Recently, while revisiting and updating my blogroll for the move to this url, I decided to add a category I called “academics I sort of stalk.” I imagined this as the place where I would make public, and publicly follow, the thinkers whose work matters most to my scholarship.*
Problem: my “academics I sort of stalk” category is disproportionately loaded up with men.
I work in the field of Digital Media and Learning, and I’m interested in the work of geeky education folks and learning-focused media studies folks. And while loads of these folks are women, online activity focusing on these categories is overwhelmingly dominated by men–primarily by white men. Female (and/or queer and/or nonwhite) researchers are doing lots of important thinking in these areas, but for the most part they’re not doing it online–or, at least, they’re not doing it online as actively, or as persistently, as male academics are. I tried really hard to diversify my portfolio: I scoured my twitter community. I pored over the most recent AERA program. I searched the Cambridge Handbook of the Learning Sciences. I searched through other people’s blogrolls. Lots of female academics have blogs; and lots of those blogs haven’t been updated in months and months.
(And just to head you off at the pass: Yes, I know about danah boyd. Now give me the name of a second woman who is approximately as prominent as boyd; and tell me how long it took you to think of that second woman.)

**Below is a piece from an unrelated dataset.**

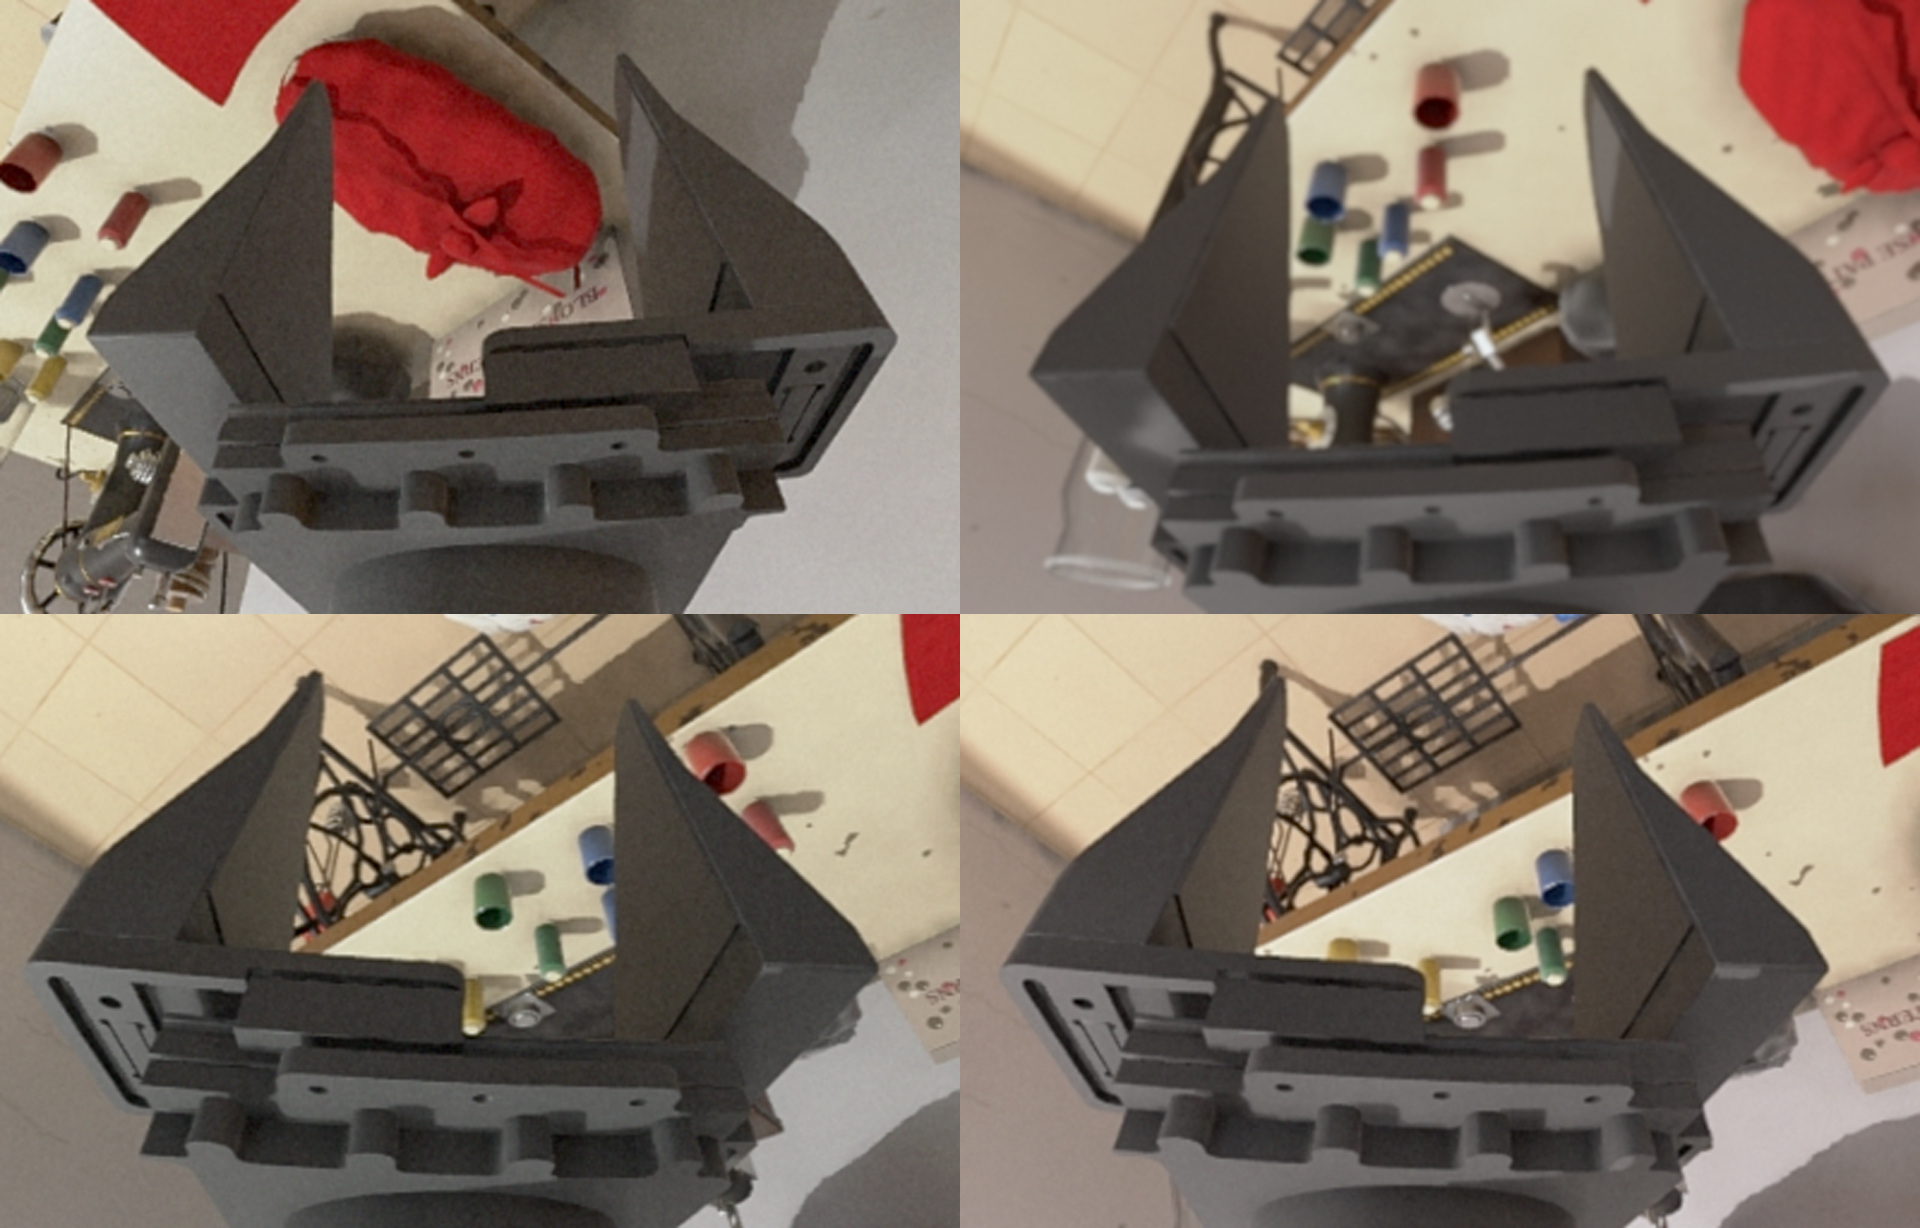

There are at least four reasons for the continued online dominance of men.
1. Women have to deal with a lot of guff. You may remember Clay Shirky’s “rant about women,” wherein Shirky suggested women who want to advance their careers try to behave more like men. There’s this assertion that bringing more women into the Linux community makes said community not more productive, not more creative, not more dynamic, but more sexy. (Read rebuttals here and here.)
2. Guyspeak (still) dominates. The internet was built by men. The spaces that dominate our online experiences–Twitter, Facebook, Google, Digg, Slashdot, the concept of blogging–were designed by men. The fact that many of these spaces are occupied by equal amounts men and women does not change the fact that male Discourse is the default in these spaces; it’s built right into the very fabric of their designs. To successfully participate, women need to understand the Discourse of those spaces; to maintain a presence in those spaces, women need to engage with and leverage elements of male Discourse themselves. It’s not a coincidence that female social media users tend to be white, well educated, and wealthy–it’s not just a male Discourse, after all; it’s a Discourse that also privileges middle class white people. (See this Pew study of minority use of the internet; this study of internet use patterns among women; and this fantastic piece [.pdf] by Nicole Zillien & Eszter Hargittai on status-specific types of internet usage.)
3. It’s hard to be respected as a female academic. According to this AAUP report, women are less likely than men to be granted tenure; less likely than men to even be hired for a tenure-track position; less likely than men to achieve the rank of full professor; and likely to earn less pay than men once they attain a faculty position. Digital participation does not count toward a person’s tenure status; most tenure committees won’t acknowledge material published online as scholarly work.
It’s probably not much of a coincidence, then, that danah boyd, the one well-known academic who maintains a persistent online presence, is employed not by a university but by Microsoft.
4. It’s hard to be respected as a female academic. The other problem is that the category of “prominent academic” is populated by and large by men. “You could be the female Jim Gee.” “She’s the female antidote to Clay Shirky.” “She’s the female version of Seymour Papert.” How often do you hear: “He’s like a male danah boyd.” “Seymour Papert was like a male Sherry Turkle.” Never, that’s how often.
Even people (like me!) who are actively seeking female academics to stalk struggle to break out of a belief system that values men’s voices over women’s voices. I follow the work of far more men than I do women, and I believe I’m less likely to recognize and value an innovative female academic than I am an innovative male academic. I’m a product of my culture, after all.
So I’d like your help. Who am I missing? Which female, queer, nonwhite thinkers working in Digital Media and Learning belong on my list of academics to stalk? You can, by the way, nominate yourself.
* I am, by the way, fully open to the possibility that the name for this category is offensive to some readers, and I am willing to change it if you would like me to.